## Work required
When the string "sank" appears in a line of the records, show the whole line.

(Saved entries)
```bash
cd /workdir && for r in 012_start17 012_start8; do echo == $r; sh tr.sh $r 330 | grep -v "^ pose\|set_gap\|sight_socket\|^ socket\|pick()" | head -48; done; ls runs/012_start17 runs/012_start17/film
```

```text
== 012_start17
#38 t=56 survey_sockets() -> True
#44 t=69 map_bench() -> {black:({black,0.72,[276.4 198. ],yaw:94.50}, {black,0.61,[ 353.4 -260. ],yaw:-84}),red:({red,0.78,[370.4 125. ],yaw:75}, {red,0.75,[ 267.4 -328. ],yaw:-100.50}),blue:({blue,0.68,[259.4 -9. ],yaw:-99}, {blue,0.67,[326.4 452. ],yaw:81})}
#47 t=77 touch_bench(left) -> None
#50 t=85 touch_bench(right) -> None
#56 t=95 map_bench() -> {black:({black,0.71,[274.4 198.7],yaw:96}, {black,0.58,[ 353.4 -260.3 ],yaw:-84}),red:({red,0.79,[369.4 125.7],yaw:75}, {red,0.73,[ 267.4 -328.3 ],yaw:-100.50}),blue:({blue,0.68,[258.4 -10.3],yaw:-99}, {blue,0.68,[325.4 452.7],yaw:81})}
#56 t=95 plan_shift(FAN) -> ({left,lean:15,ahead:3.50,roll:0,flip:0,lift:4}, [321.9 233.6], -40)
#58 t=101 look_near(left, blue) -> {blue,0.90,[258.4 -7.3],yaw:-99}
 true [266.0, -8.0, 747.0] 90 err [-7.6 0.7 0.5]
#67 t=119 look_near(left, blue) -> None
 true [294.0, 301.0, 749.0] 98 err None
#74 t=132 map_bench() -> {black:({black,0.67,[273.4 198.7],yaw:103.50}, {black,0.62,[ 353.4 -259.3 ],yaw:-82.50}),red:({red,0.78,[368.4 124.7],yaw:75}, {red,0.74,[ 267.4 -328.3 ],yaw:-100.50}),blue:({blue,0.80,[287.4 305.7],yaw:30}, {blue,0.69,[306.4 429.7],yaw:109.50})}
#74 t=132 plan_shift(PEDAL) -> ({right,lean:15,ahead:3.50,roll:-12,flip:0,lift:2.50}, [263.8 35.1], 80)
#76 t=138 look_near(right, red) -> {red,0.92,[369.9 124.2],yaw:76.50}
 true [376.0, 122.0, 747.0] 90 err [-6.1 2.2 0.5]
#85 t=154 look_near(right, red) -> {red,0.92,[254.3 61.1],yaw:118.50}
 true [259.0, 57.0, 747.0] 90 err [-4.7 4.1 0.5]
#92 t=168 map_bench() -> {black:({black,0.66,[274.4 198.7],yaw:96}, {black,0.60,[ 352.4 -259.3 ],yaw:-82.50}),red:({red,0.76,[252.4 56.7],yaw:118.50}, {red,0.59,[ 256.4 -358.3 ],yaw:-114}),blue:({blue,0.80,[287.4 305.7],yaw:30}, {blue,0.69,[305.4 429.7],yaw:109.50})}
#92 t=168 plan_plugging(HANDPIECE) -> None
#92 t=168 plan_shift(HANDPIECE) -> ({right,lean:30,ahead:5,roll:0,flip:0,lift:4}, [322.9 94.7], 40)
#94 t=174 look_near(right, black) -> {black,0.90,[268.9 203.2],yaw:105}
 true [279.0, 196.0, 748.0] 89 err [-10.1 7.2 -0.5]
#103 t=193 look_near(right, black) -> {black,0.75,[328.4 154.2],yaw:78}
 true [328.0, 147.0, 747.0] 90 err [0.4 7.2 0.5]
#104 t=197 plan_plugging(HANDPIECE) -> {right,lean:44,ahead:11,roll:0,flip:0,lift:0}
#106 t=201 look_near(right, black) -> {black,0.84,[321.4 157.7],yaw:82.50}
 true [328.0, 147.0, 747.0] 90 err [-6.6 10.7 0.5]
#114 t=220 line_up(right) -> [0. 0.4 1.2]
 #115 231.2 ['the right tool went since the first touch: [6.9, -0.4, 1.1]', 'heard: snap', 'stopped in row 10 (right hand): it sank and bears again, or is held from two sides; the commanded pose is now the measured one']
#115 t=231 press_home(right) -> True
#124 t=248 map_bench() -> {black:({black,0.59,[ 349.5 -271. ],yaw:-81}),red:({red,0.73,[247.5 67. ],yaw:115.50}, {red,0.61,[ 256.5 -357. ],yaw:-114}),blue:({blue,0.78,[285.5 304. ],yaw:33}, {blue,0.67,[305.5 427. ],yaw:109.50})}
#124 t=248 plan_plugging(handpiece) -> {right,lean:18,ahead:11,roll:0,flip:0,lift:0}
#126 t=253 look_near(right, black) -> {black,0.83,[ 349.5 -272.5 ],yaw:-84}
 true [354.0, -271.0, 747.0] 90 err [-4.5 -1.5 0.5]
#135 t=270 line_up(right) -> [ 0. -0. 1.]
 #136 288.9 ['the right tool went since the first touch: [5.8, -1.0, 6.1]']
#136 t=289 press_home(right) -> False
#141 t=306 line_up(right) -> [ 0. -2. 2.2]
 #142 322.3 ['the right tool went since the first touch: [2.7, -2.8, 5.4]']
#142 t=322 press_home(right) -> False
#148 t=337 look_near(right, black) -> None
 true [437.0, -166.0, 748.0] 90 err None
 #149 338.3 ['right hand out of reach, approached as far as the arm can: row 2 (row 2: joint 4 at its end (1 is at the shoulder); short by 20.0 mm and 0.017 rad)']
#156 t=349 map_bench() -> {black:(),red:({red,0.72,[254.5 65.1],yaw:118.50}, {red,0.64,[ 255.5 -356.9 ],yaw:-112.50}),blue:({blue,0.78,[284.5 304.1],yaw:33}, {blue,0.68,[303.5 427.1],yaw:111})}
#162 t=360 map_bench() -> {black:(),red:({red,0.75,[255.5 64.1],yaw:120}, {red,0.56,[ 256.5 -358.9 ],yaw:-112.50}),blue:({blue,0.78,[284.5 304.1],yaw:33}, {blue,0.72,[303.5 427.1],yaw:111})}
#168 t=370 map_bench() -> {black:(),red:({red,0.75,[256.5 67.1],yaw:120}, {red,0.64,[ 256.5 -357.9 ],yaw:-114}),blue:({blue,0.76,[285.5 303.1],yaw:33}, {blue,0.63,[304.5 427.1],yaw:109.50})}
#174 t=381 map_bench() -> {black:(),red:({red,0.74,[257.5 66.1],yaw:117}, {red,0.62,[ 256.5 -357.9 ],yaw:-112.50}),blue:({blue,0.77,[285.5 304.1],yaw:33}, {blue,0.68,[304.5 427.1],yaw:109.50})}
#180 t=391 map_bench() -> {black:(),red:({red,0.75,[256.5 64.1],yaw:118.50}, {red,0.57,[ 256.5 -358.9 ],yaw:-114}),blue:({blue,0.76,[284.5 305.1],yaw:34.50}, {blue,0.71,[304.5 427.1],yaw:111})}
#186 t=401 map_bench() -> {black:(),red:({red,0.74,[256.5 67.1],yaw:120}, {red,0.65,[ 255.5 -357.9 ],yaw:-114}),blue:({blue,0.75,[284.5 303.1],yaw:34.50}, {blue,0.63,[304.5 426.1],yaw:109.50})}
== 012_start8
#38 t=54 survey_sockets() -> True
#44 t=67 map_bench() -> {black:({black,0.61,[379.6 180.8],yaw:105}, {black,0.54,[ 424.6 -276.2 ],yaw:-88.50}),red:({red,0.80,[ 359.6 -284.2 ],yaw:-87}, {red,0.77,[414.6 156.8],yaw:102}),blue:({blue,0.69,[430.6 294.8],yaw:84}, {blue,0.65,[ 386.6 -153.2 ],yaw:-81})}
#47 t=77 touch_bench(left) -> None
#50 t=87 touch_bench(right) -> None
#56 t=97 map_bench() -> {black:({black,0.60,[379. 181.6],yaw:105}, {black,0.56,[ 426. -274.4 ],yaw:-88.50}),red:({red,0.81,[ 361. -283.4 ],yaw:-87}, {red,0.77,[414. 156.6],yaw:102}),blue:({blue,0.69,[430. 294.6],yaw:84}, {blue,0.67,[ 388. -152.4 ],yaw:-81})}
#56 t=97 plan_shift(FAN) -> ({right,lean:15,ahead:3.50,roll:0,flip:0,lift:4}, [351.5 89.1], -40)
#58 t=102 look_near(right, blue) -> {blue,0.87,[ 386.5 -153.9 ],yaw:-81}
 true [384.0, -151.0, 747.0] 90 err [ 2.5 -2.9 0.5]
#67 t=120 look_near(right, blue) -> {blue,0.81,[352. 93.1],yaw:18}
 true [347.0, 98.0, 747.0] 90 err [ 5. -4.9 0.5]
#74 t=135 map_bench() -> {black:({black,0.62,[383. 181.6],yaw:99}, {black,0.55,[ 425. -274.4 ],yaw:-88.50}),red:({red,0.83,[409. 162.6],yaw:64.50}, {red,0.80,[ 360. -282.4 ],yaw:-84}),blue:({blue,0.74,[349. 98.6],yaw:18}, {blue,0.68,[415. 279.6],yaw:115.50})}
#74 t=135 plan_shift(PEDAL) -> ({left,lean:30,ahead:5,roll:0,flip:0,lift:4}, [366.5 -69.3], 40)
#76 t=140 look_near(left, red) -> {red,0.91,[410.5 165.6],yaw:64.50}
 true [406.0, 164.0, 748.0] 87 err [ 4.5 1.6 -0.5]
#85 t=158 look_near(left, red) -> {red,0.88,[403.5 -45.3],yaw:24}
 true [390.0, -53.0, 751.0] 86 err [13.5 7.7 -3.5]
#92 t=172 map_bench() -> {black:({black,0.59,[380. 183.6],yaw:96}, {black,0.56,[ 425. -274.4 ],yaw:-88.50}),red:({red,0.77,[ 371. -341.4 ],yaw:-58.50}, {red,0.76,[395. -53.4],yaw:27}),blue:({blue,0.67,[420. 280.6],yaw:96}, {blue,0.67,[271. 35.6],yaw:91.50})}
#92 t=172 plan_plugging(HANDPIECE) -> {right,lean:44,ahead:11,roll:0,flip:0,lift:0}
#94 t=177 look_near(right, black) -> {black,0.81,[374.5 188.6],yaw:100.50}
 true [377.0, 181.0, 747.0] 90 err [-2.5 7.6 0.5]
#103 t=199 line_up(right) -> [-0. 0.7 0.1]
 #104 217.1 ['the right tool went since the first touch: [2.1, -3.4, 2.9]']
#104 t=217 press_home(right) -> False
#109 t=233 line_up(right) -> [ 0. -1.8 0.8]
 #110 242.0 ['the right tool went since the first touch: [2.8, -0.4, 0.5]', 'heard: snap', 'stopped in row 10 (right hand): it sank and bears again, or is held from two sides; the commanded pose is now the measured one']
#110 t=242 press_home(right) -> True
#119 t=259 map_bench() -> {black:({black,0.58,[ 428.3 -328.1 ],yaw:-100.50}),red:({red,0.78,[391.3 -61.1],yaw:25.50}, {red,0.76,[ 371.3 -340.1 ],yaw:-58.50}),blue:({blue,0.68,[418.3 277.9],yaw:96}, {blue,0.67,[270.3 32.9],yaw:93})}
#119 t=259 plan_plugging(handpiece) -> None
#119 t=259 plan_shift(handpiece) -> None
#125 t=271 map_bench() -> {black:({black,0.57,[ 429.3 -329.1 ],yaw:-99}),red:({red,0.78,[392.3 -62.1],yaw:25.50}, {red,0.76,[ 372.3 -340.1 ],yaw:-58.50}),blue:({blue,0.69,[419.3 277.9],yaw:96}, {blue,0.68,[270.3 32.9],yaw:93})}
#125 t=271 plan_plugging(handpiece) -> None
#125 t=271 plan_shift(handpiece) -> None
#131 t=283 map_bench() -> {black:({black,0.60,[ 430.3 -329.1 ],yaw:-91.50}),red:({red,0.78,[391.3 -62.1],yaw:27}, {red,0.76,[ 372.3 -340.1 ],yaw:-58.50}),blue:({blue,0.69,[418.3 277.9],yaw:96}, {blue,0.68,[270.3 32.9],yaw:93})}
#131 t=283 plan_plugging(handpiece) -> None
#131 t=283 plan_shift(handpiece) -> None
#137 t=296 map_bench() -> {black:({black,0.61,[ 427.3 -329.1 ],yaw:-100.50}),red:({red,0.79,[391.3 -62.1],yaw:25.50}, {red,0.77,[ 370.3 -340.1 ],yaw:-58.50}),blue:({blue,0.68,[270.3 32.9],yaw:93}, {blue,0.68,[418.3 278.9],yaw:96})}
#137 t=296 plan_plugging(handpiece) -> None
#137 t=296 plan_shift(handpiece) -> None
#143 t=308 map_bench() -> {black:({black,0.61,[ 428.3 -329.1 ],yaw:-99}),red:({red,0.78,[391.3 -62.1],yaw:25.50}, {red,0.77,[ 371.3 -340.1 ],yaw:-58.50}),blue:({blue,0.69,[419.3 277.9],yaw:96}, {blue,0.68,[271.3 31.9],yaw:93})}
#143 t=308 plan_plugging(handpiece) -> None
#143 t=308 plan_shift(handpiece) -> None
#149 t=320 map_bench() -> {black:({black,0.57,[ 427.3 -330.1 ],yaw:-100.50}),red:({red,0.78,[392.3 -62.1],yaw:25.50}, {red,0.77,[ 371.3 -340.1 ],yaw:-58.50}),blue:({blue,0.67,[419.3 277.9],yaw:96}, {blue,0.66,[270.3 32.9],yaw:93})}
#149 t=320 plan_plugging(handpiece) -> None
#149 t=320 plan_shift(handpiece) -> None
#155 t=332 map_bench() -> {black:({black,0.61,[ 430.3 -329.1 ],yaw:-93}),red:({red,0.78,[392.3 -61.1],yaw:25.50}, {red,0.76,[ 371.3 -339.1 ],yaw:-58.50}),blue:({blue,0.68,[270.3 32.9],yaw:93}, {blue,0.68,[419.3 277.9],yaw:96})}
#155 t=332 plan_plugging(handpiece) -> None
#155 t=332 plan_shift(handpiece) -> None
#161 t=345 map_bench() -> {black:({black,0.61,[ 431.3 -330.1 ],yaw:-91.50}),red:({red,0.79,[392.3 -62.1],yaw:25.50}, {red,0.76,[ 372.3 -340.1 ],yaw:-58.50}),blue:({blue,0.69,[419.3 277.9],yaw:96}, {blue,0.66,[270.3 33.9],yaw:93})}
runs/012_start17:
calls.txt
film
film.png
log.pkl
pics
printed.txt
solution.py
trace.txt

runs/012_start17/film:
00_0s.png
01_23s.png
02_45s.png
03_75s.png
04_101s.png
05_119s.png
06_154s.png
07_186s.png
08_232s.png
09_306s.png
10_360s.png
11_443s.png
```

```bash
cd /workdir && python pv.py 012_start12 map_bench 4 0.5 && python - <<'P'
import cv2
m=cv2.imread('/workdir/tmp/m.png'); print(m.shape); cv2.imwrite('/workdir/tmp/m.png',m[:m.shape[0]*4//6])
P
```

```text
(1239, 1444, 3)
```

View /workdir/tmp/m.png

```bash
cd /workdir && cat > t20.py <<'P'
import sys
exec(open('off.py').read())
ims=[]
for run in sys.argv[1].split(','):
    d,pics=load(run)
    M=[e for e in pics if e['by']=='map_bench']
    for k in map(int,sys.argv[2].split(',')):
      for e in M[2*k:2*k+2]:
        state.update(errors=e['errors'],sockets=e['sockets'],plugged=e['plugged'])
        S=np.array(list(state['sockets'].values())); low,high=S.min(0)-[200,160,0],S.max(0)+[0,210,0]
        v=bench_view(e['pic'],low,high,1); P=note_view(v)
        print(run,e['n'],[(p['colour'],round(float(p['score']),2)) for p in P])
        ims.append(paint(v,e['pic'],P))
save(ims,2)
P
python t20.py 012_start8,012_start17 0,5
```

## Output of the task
 #115 231.2 ['the right tool went since the first touch: [6.9, -0.4, 1.1]', 'heard: snap', 'stopped in row 10 (right hand): it sank and bears again, or is held from two sides; the commanded pose is now the measured one']
 #110 242.0 ['the right tool went since the first touch: [2.8, -0.4, 0.5]', 'heard: snap', 'stopped in row 10 (right hand): it sank and bears again, or is held from two sides; the commanded pose is now the measured one']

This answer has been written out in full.